研究課題/領域番号 |
19K06519
|
研究機関 | 国立研究開発法人産業技術総合研究所 |
研究代表者 |
中村 彰良 国立研究開発法人産業技術総合研究所, 生命工学領域, 研究員 (10583891)
|
研究期間 (年度) |
2019-04-01 – 2022-03-31
|
キーワード | X線結晶構造解析 / tRNA修飾 / アミノアシルtRNA合成酵素 / DNA/RNAポリメラーゼ / 鋳型依存伸長反応 / タンパク質 / 核酸 / 逆向き重合 |
研究実績の概要 |
核酸合成を担う酵素は全て5′-3′方向に塩基伸長するというのは長らく定説であったが、逆向きの3′-5′方向へ塩基伸長する酵素Thg1が発見され注目を浴びている。しかし、なぜThg1には逆方向の塩基伸長活性が現存するのか、その生物学的意義の解明には至っていない。最近Thg1がtRNA以外の多様なRNAを認識することが示唆されているが、未だ生体内RNAは同定されておらず、Thg1がどのように多様なRNAを認識するか不明である。

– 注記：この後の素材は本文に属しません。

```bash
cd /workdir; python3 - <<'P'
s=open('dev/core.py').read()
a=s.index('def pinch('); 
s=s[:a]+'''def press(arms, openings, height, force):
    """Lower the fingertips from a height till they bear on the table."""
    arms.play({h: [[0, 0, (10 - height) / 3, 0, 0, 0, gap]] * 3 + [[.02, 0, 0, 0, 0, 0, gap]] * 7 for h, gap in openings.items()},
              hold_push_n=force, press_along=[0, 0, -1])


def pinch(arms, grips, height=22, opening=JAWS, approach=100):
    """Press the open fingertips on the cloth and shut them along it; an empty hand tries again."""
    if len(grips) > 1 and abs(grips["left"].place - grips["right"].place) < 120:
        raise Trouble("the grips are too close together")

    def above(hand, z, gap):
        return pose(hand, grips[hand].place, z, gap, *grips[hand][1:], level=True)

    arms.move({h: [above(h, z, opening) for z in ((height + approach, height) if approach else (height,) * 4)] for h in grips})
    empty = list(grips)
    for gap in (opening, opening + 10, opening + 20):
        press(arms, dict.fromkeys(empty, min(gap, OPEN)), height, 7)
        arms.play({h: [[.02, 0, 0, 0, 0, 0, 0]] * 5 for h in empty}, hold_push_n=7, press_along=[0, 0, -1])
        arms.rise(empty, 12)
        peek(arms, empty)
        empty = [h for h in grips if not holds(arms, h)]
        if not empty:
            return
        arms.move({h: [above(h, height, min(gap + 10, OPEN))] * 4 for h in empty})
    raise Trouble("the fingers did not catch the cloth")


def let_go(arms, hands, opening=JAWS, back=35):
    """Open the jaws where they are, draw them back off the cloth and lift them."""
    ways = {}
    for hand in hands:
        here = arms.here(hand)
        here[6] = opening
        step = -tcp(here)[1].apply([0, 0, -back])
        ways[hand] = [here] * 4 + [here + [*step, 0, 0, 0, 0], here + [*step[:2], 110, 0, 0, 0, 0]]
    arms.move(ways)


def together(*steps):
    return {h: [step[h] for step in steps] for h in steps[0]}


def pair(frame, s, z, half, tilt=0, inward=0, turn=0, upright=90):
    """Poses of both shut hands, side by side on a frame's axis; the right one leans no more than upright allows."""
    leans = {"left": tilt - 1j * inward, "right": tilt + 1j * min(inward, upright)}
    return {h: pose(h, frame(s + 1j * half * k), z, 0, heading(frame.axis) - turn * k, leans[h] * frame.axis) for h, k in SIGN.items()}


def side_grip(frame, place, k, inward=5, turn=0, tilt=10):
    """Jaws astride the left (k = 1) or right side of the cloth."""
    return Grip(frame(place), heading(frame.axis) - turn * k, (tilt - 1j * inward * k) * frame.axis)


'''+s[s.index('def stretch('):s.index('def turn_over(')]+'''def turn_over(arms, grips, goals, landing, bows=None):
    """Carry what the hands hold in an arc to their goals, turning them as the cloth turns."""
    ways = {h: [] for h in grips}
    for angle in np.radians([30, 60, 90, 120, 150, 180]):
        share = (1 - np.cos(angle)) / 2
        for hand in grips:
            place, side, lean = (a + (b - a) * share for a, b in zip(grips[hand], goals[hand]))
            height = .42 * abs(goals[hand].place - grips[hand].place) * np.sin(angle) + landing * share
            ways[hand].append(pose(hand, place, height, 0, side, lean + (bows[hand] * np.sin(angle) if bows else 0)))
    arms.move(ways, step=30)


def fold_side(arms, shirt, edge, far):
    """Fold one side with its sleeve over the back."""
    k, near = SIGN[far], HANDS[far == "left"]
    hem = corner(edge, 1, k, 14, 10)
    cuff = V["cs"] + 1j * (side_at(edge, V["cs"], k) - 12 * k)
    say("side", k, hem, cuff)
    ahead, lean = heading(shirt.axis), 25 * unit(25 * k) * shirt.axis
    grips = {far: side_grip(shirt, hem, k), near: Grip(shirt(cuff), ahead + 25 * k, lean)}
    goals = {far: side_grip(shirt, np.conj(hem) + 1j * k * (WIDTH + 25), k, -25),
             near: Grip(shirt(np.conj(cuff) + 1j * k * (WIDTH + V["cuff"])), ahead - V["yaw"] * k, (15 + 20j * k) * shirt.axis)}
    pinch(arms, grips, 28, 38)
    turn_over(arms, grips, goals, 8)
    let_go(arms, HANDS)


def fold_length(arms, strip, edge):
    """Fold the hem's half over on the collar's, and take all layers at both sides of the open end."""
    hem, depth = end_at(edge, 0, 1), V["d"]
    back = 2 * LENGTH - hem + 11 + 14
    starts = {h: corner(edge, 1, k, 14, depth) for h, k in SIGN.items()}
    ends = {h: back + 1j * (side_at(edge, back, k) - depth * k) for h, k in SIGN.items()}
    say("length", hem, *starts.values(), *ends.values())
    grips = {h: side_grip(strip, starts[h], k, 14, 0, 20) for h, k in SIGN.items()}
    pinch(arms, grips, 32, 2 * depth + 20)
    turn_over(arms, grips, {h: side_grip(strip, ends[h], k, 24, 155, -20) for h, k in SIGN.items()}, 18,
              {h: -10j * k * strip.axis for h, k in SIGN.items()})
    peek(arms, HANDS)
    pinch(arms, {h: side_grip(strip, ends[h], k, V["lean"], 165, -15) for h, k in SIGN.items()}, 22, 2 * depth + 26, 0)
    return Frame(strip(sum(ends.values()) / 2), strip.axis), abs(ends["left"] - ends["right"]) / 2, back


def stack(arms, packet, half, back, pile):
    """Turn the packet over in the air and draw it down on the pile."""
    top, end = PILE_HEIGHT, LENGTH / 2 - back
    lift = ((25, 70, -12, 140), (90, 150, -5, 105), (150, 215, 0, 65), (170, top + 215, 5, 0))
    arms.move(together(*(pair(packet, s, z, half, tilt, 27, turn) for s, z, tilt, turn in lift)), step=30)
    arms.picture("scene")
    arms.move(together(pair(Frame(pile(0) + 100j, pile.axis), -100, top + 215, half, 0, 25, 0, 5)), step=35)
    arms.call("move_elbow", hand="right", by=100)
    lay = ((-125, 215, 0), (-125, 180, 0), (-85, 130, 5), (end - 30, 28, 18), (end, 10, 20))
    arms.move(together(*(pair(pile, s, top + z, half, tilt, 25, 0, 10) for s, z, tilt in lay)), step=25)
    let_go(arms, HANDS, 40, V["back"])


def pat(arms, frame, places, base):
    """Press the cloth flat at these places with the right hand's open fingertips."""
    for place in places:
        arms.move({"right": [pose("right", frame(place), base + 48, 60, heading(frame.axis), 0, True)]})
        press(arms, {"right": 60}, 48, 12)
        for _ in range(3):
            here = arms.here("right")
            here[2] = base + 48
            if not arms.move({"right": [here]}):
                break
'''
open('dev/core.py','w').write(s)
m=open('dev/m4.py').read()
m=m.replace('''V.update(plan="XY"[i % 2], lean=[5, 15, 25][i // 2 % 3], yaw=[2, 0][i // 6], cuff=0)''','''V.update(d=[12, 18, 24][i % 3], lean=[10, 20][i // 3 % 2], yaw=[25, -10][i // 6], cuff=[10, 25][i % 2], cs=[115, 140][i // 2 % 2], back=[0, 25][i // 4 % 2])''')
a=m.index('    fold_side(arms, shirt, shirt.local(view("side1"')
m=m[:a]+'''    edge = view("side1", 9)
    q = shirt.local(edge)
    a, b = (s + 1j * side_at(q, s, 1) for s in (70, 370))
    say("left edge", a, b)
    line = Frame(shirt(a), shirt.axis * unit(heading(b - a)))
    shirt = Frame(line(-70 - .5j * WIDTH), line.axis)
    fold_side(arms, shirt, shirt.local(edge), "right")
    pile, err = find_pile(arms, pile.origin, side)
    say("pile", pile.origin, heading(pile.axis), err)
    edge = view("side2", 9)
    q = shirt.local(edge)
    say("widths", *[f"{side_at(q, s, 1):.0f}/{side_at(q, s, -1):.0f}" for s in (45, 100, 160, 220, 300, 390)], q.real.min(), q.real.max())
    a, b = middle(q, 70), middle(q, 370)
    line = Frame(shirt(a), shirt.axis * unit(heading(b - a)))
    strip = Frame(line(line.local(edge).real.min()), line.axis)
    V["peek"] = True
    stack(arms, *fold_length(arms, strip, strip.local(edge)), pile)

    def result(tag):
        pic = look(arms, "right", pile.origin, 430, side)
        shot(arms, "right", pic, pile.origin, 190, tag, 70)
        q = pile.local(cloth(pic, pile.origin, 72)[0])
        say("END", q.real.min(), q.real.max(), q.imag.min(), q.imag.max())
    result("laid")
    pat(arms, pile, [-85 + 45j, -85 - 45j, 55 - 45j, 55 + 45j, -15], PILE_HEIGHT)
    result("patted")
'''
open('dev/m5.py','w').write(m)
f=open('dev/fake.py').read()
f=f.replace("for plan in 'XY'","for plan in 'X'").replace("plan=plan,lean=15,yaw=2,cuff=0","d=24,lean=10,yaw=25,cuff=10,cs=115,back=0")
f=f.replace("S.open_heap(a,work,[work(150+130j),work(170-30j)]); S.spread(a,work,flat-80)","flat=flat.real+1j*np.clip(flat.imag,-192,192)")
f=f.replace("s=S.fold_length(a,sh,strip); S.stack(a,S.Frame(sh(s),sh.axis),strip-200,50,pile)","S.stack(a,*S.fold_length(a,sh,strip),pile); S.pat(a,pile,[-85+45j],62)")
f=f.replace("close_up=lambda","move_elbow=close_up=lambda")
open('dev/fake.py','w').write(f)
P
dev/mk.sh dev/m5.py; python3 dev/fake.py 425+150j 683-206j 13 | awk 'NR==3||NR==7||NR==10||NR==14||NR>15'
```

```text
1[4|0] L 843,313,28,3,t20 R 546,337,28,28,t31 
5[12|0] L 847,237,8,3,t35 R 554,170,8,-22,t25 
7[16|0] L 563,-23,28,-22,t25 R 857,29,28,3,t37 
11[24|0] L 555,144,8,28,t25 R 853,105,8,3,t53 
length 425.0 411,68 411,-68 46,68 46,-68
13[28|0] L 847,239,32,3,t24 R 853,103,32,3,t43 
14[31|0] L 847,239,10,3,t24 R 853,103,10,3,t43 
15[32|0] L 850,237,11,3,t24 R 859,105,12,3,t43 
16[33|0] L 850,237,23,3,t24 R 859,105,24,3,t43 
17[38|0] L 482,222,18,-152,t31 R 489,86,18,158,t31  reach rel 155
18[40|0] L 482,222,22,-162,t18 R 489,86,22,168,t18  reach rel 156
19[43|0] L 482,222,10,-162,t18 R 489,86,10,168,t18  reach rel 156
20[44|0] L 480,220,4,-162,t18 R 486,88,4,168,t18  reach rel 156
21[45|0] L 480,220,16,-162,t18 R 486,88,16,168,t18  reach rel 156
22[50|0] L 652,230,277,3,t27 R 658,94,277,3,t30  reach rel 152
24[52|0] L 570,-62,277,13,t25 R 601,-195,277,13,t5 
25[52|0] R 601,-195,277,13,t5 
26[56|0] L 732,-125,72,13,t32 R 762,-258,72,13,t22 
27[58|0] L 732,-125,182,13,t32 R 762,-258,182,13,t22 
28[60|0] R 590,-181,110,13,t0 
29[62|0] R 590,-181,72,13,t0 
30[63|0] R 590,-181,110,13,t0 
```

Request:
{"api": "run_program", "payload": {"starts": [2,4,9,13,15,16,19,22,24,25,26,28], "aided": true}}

本研究では、ランダムRNAライブラリーからThg1の基質となりうる新規RNAを探索し、Thg1との複合体の構造解析を行うことで、Thg1のRNA認識における多様性を解明することを目的としている。 2019年度は、Thg1の活性を指標としたin vitro RNAセレクション法を確立し、Thg1が活性を示す新規RNAの取得に成功した。得られた新規RNAはサイズおよび予測される2次構造からも、これまで基質RNAとして報告されているtRNAとは全く異なっており、Thg1の新たなRNA認識機構による相互作用が期待される。さらに、大量良性したヒトThg1と新規RNAが複合体を形成することをゲルろ過分析により明らかにした。現在、相互作用の詳細を解析中である。 加えて本年度は、ヒトThg1のtRNAHis成熟におけるヌクレオチド認識機構を解析し、これまで研究されてきた真菌由来Thg1とは異なるヌクレオチド認識機構が示唆された。本成果は学会発表を行い、現在論文投稿準備中である。
|
現在までの達成度 (区分) |
現在までの達成度 (区分)
2: おおむね順調に進展している
理由
本年度はin vitro RNAスクリーニングにより新規RNAの取得に成功した。さらに、ヒトThg1および新規RNAの大量調製系を確立し両者が複合体を形成することを明らかにした。加えて、ヒトThg1の機能解析から新たなヌクレオチド認識機構の解明にも成功しており、RNA認識だけでなくヌクレオチド認識の知見も加えることで、Thg1の逆方向塩基伸長活性の生物学的意義のより深い洞察が可能となった。
|
今後の研究の推進方策 |
今後は、確立した大量調製系にてヒトThg1-新規RNA複合体を大量調製し、X線結晶構造解析に向け結晶化条件の探索を進めるのに加え、複合体のX線小角散乱測定を検討する。加えて、取得した新規RNAに関しても、2次構造や重要配列の同定を目指し解析を進める。
|
次年度使用額が生じた理由 |
今年度はヒトThg1の機能解析も同時に進めており、ヒトThg1-新規RNA複合体の結晶化条件の探索は次年度から開始することになったため差額が生じた。次年度に結晶化に必要な消耗品等を購入する予定である。